Он сжал ее плечи чуть сильнее.
– Рассказывай!
– Я… больше не могу.
Голос необычно мягкий, ласковый – он вспомнил ведущую из «Булибумбы»[4] времен его детства.
– Что ты не можешь?
Она подняла на него глаза.
– Вот это. Мы…
– Мы?
Ребекка потянулась за салфеткой, высморкалась и повернулась к нему всем телом. Нос покраснел, веки отекли. Но голос… всю ее нежность и слабость как ветром сдуло. Обычные ее интонации – властные, грубоватые; так она сообщала коллегам об увольнении или отчитывала поставщиков.
– Мы с тобой… Я больше не хочу.
У Тома похолодело в животе. Он с трудом подавил приступ тошноты и закрыл глаза. Обрывки воспоминаний, как пепельные мотыльки от костра. Выражение ее лица, когда он подарил ей бабушкино колье… Решительная мина – собралась на заседание правления.
Мы с тобой… Я больше не хочу.
Что это значит? Она хочет его бросить? После десяти лет борьбы, терпеливого труда, чтобы хоть как-то залатать прорехи в их семьях?
К своему удивлению, он не чувствовал даже проблеска гнева. Шок и горечь. Он проиграл битву, которую намеревался выиграть во что бы то ни стало. Он любил Ребекку, но беспроблемной их жизнь не назовешь.
После возвращения из Москвы – сплошная, непрекращающаяся борьба. За исключением разве что медового месяца в Лондоне. Финансовый кризис в России оказался глубже, чем они представляли. Работа, на которую так надеялась Ребекка, исчезла, будто ее и не было. Единственный выход – вернуться в Швецию. Там-то у Ребекки проблем с работой не будет – так они, во всяком случае, надеялись.

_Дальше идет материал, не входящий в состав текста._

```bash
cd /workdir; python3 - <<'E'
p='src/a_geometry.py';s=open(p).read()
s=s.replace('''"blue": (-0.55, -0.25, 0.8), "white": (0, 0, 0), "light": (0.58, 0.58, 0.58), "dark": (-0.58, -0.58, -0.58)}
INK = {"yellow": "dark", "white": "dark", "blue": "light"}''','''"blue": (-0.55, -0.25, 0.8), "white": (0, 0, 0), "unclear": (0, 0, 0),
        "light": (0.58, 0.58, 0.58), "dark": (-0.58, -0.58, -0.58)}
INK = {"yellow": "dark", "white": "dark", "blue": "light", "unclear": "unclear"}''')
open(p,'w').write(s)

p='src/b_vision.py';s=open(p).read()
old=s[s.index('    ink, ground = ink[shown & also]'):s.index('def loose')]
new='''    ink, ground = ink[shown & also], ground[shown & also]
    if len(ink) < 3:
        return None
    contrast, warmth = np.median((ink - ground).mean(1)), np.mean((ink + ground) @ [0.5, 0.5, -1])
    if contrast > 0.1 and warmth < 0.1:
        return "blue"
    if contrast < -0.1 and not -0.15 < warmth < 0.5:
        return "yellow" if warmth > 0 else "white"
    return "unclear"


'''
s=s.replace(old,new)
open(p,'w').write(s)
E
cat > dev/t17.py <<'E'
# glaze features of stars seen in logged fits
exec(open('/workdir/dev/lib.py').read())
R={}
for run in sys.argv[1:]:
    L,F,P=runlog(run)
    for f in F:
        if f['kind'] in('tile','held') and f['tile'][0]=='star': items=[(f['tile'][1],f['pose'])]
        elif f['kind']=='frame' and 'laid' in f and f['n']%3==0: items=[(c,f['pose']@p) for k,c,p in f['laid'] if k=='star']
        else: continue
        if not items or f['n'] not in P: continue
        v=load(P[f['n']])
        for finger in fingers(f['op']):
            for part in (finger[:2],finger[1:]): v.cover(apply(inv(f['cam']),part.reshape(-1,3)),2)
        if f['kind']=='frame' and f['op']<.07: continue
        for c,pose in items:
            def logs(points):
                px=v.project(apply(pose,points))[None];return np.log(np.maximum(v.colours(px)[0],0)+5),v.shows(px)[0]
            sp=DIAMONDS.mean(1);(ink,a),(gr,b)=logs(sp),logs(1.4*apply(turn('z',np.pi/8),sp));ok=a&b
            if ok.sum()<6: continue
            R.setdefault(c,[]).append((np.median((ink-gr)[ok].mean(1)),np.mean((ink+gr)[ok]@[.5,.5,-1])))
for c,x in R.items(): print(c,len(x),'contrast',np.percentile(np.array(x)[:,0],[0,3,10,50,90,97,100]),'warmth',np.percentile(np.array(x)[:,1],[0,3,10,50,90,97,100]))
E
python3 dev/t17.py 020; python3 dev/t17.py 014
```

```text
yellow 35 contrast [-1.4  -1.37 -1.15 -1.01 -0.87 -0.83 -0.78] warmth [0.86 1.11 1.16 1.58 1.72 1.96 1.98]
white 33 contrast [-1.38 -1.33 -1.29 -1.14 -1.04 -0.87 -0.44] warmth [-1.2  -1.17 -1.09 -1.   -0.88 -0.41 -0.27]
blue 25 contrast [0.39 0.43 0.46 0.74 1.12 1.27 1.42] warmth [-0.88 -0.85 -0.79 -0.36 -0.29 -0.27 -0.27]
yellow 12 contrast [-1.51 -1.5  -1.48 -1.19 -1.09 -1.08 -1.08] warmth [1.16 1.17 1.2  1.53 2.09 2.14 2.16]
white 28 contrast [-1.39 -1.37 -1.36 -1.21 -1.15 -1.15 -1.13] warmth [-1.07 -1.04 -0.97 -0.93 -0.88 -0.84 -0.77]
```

Три дочери Ребекки. «А-дочки», как он их называл, Анастасия, Алексия и Александра, быстро приспособились к новой стране и даже не возражали, когда Ребекка отправила их, одну за другой, учиться в школу-интернат. Но Ксении, единственной дочери Тома, которая до этого никуда из России не выезжала, пришлось трудно. Она быстро выучила язык, говорила свободно и без акцента, но друзей у нее почти не было, и она, за редким исключением, все время проводила в своей комнате. Том не решался отправить ее в интернат. Что значит – не решался? И мысли такой не было. Слишком хрупка и чувствительна. К тому же он не представлял, как будет без нее жить.
И Ребекка… Сколько работ она поменяла за последние три года? Четыре? Пять?
Она нигде не могла ужиться. Бесконечно спорила с коллегами, с управленцами, ссорилась, кричала, а по вечерам укладывала детей спать и долго и горько плакала. Он пытался утешать, советовать, но только подливал масла в огонь.
Она ненавидела свою жизнь. Карьера остановилась, если не пошла под уклон. И он знал, вернее, чувствовал – вслух не говорила, но была уверена, что в этом его вина. Если бы они тогда, десять лет назад, не встретились в Москве, если бы у них не вспыхнул роман, она продолжала бы оставаться звездой первой величины на русском финансовом небосклоне.